En l’espèce, la peine minimale obligatoire pour meurtre au deuxième degré ne constitue pas une peine cruelle et inusitée au sens de l’art. 12 de la Charte canadienne des droits et libertés.
La gravité de l’infraction ainsi que la situation personnelle du contrevenant et les circonstances particulières de l’infraction doivent être prises en compte aux fins de l’analyse fondée sur l’art. 12
Le critère qui doit être appliqué pour déterminer si une peine est cruelle et inusitée au sens de l’art. 12 de la Charte consiste, pour reprendre les termes utilisés par le juge en chef Laskin, à se demander «si la peine infligée est excessive au point de ne pas être compatible avec la dignité humaine.» En d’autres termes, bien que l’État puisse infliger une peine, l’effet de cette peine ne doit pas être exagérément disproportionné à ce qui aurait été approprié.

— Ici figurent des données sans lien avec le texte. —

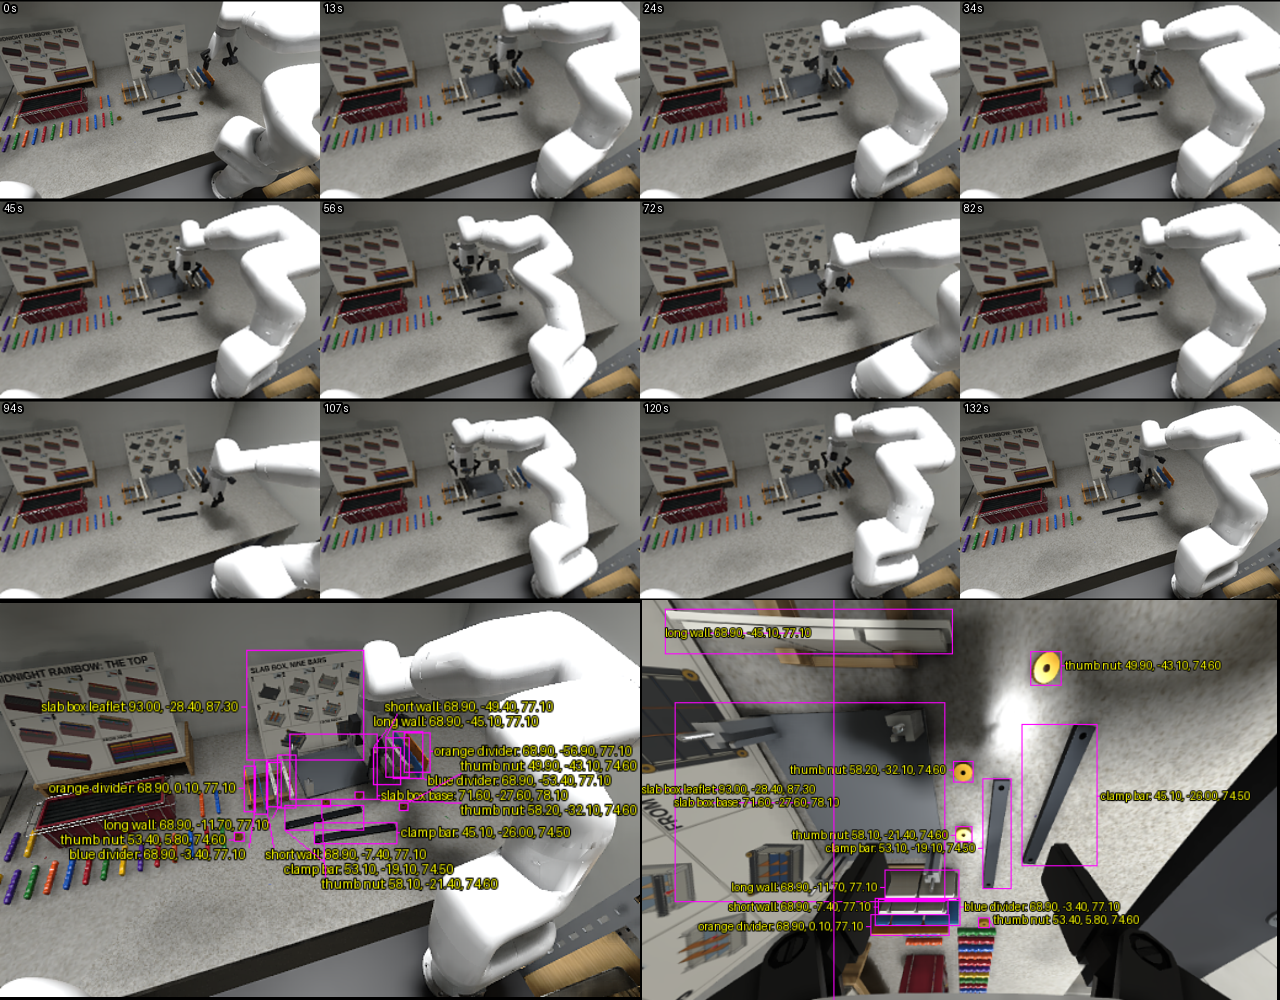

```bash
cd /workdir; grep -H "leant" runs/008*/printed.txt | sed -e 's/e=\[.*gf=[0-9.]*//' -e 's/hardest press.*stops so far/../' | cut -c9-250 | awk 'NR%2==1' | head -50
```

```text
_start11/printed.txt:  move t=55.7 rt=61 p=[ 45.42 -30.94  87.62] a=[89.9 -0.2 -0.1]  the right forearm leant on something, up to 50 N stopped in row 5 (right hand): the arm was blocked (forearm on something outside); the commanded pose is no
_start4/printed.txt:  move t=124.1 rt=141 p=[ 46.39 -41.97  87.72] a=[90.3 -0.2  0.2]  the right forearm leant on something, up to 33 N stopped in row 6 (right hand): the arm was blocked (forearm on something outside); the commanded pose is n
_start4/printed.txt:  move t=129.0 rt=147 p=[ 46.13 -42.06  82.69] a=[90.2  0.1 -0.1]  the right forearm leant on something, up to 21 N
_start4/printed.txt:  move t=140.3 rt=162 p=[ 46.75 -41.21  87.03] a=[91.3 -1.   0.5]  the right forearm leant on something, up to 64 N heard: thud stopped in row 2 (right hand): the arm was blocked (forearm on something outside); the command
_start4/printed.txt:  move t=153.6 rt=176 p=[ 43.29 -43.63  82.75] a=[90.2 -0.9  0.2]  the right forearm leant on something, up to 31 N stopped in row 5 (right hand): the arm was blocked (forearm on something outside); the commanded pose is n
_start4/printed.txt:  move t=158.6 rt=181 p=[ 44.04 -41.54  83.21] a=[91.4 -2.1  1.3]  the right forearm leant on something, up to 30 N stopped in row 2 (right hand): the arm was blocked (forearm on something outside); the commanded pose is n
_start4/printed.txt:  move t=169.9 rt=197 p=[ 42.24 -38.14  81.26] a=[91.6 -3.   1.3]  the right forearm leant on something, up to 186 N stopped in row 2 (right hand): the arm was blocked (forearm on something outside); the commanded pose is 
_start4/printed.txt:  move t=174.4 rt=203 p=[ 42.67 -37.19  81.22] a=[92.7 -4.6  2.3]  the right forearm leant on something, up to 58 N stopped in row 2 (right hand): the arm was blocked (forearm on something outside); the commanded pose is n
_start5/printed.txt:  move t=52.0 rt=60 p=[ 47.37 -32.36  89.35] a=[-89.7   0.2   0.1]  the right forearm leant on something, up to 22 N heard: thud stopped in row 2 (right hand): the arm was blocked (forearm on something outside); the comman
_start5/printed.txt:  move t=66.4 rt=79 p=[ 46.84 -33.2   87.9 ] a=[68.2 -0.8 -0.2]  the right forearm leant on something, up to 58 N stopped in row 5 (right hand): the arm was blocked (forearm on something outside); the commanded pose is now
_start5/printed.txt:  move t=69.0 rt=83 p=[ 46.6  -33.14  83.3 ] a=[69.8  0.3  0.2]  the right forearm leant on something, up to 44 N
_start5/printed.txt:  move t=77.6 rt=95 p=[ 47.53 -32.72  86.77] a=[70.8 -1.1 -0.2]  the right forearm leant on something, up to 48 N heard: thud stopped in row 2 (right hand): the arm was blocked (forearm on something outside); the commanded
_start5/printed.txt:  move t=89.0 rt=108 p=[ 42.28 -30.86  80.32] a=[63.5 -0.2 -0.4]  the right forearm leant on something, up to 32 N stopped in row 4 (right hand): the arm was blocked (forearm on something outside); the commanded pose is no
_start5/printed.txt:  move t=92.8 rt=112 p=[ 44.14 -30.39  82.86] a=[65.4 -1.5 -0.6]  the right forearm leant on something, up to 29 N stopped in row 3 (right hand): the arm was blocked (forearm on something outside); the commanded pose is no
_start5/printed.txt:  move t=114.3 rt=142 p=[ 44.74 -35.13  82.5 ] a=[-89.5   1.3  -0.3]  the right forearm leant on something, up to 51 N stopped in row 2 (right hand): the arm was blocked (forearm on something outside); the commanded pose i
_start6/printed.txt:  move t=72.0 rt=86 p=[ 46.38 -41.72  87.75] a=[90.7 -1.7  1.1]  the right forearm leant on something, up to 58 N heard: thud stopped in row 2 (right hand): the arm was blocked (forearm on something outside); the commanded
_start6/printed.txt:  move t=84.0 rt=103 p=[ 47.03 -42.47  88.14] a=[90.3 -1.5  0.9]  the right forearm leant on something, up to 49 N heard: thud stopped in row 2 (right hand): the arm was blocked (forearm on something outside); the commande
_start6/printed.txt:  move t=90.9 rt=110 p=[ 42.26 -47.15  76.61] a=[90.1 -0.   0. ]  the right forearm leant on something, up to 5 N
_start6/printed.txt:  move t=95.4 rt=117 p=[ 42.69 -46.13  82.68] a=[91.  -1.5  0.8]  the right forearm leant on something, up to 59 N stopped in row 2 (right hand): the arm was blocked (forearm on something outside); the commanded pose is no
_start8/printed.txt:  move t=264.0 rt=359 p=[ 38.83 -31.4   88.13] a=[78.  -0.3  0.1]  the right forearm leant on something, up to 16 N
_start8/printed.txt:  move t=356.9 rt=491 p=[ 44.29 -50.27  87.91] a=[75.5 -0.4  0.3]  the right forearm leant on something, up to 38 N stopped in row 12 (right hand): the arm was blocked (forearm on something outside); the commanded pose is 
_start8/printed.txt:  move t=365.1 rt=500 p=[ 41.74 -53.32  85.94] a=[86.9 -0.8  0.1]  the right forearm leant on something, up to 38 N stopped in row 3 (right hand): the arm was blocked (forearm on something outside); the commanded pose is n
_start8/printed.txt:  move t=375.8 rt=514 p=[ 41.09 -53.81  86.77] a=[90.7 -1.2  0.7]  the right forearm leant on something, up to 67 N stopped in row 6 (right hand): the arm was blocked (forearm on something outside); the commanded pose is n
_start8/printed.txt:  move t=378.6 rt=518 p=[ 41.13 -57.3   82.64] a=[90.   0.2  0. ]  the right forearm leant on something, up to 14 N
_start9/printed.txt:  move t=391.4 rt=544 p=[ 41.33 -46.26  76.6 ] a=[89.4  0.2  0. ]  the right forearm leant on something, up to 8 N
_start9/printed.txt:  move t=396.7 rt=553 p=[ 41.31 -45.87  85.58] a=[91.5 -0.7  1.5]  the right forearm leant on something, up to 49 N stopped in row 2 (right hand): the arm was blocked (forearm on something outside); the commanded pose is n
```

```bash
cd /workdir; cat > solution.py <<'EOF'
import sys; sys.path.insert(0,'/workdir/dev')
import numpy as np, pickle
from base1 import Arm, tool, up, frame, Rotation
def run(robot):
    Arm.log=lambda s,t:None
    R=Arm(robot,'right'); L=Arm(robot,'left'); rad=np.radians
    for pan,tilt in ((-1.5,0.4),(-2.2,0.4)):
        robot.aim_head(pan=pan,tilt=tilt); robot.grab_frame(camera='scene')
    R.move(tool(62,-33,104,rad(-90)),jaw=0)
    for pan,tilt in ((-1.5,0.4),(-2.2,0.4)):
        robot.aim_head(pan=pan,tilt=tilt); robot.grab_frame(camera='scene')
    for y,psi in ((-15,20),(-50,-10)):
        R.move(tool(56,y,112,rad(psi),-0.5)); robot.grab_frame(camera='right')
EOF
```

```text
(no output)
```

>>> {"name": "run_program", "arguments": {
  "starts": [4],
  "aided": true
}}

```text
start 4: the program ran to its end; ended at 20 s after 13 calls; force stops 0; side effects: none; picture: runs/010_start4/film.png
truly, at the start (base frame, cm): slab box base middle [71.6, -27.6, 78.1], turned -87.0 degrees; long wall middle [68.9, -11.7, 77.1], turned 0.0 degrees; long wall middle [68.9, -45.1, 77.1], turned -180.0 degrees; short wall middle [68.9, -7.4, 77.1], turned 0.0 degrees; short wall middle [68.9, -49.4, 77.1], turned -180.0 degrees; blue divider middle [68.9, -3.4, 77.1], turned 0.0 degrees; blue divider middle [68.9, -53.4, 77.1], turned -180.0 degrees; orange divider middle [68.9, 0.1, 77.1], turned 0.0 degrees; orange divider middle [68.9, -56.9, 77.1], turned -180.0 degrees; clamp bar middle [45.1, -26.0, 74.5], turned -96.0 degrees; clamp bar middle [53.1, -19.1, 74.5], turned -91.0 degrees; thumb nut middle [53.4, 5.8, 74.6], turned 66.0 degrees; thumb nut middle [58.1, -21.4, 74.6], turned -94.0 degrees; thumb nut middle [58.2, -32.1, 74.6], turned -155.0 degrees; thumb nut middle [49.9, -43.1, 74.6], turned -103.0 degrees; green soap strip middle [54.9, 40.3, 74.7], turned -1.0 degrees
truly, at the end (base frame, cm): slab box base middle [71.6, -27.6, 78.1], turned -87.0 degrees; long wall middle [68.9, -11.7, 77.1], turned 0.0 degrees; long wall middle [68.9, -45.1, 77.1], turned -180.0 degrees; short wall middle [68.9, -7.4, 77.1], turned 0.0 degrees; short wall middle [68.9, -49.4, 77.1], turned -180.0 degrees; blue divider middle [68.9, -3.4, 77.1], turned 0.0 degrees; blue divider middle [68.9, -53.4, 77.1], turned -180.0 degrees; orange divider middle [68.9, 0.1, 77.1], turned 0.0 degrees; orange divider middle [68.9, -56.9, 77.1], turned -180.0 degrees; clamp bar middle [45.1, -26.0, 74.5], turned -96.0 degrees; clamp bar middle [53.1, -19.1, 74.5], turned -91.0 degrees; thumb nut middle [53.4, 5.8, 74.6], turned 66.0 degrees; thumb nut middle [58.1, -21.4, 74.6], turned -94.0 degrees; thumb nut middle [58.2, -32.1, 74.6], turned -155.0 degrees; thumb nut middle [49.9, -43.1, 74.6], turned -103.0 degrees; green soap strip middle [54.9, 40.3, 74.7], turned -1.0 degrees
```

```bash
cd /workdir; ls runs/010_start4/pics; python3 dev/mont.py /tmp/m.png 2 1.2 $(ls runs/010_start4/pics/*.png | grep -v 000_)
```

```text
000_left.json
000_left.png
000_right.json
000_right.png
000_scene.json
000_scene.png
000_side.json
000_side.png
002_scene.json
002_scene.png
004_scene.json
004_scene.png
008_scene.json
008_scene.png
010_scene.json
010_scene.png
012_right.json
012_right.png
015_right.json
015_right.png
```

En vérifiant si une peine est exagérément disproportionnée, la cour doit d’abord prendre en considération la gravité de l’infraction commise, les caractéristiques personnelles du contrevenant et les circonstances particulières de l’affaire afin de déterminer quelles peines auraient été appropriées pour punir, réhabiliter ou dissuader ce contrevenant particulier ou pour protéger le public contre ce dernier.
Quant aux caractéristiques du contrevenant et aux circonstances particulières de l’infraction, nous devons tenir compte des circonstances aggravantes et des circonstances atténuantes.